You have a client booked for 9 a.m. on a Tuesday. You arrive at your office a half an hour early to prepare for the client’s arrival and wait for them well past the appointed hour. When they do not show up at 9 a.m., you give them another twenty minutes before beginning work on another project.
How would you, then, calculate that time in your no-show rate? And more importantly, why is it essential to do so?
As Benjamin Franklin said, “lost time is never found again.”
Unlike other elements of our lives, we cannot recover the lost opportunity of time, and in business, the lost opportunity of an appointment slot that goes unfilled. Each unfilled appointment slot in a schedule is a lost opportunity for a business to make money.
A no-show slot is even more damaging. A no-show means that the time was assigned to a person who did not show up, and therefore did not contribute to the businesses’ bottom line, and additionally prevented that time from being given to someone who would have added to the company’s revenue stream.
For the health of your business, seeing 100% of the appointment slots filled with paying clients should be your goal. Full schedules mean a steady stream of income and a healthy bottom line. This is why it’s important to understand exactly how much no-shows may be costing you.
Unfortunately, no business can boast a 0% rate of no-shows. However, many can say that they have a lower rate than other businesses in their field. These successful businesses have gotten to where they are by understanding their situation and addressing the underlying issues. You can’t take on the problem if you don’t have all the data. Here’s how to do it:
The first step in calculating your no-show rate is to find your average number of daily no-show appointments. It’s important to find the average number of daily no-shows: no one day is going to give you an overall view of what is going on.
Most experts recommend that you generate reports on no-shows monthly. Keep track of no-shows daily, and then compile those into monthly reports that show the average number of no-shows per day.
(As a note, it’s important to keep track of those that are true no-shows, and not count empty slots that are actually appointments that were rescheduled).
The second step is to find the average number of daily appointments that you book. Again, you want the average number over the course of the month. When you generate your monthly reports about the average number of no-shows per day in each month, make sure to also generate a report about the average number of appointments per day.
Once you have these two numbers as averages per day on a monthly basis, divide the average number of daily no-show appointments by the average number of scheduled appointments.
As an example, let’s say that in a given month, your business averaged 15 scheduled
appointments a day, and averaged 1 no-show per day.
1 ÷ 15 =.06
So your no-show rate is 6%. Many businesses have no-show rates somewhere between
2% and 15%, numbers which vary greatly based on the location of the business (urban, suburban or rural) and the type of business (legal, medical, beauty/salon, etc.).
Once you know your no-show rate, you can take the time to estimate how much each client no-show costs you and your business. This can help you both see in real numbers the impact that no-shows have (a way to incentivize you to make the changes necessary to reduce no-shows) and can help you see the way forward to making changes.
There is more than one way a no-show hurts your bottom line. Here are the elements that you should take into account when calculating the cost of each no-show:
Take the average number of no-shows per month (you should have that data from the work you did above) and multiply that by the average cost of an appointment at your business.

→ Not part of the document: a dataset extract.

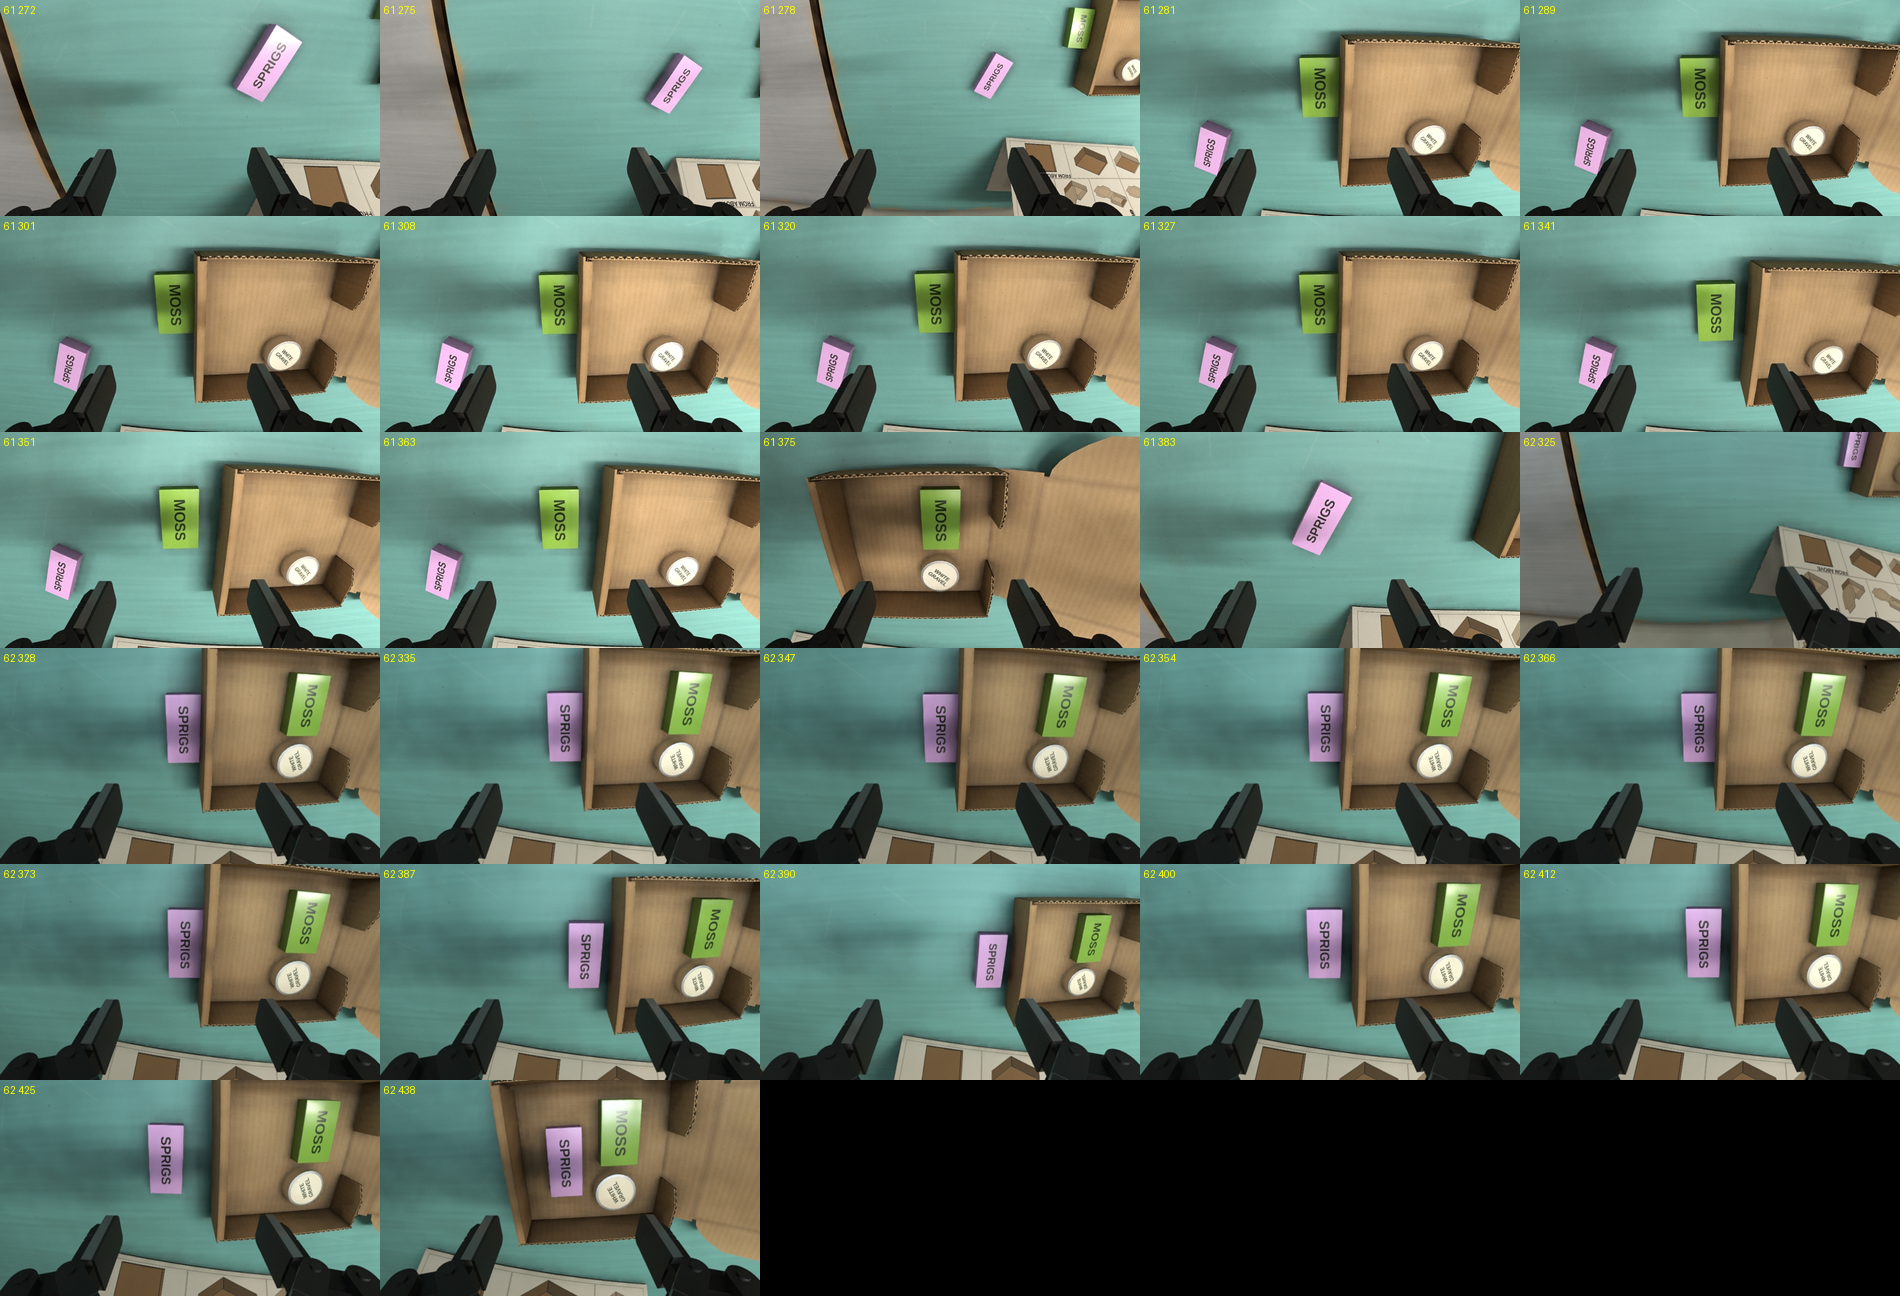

If, for example, an average appointment at your business costs $200, and you are averaging 20 no-shows per month, those no-shows are costing you $4,000 a month.
When a client doesn’t show up for an appointment, it costs more than just the direct hit of the lost revenue that they would have paid you. The client not showing up creates an inaccurate schedule full of holes that in turn makes it difficult to create an accurate staffing schedule. If you are staffing based on client needs (staffing hours based on when clients will be there), this costs you money in payroll.
When you are dealing with no-shows, your staff may then also spend time trying to rebook the open time slot, time that could have been spent on other tasks. This cost is harder to calculate but should not be overlooked.
When you are faced with many or multiple no-shows, you and your staff may be tempted to do one of two things. First, you may wait for the patient or client to show up in order to not lose the revenue of the appointment, thereby increasing the wait time for the clients who were booked after.
Secondly, you may be tempted to begin overbooking or double-booking in anticipation of no-shows so as not to lose revenue. Both of these have the potential to do real damage to your relationship with your clients who do show up. If you do not treat your reliable clients well, you risk losing future revenue from them.
In order to run an efficient and profitable business, it’s essential to understand your no-show rate and how it affects you and your clients.
Only once you have this information can you move forward and take the action needed to reduce no-shows and maximize your time.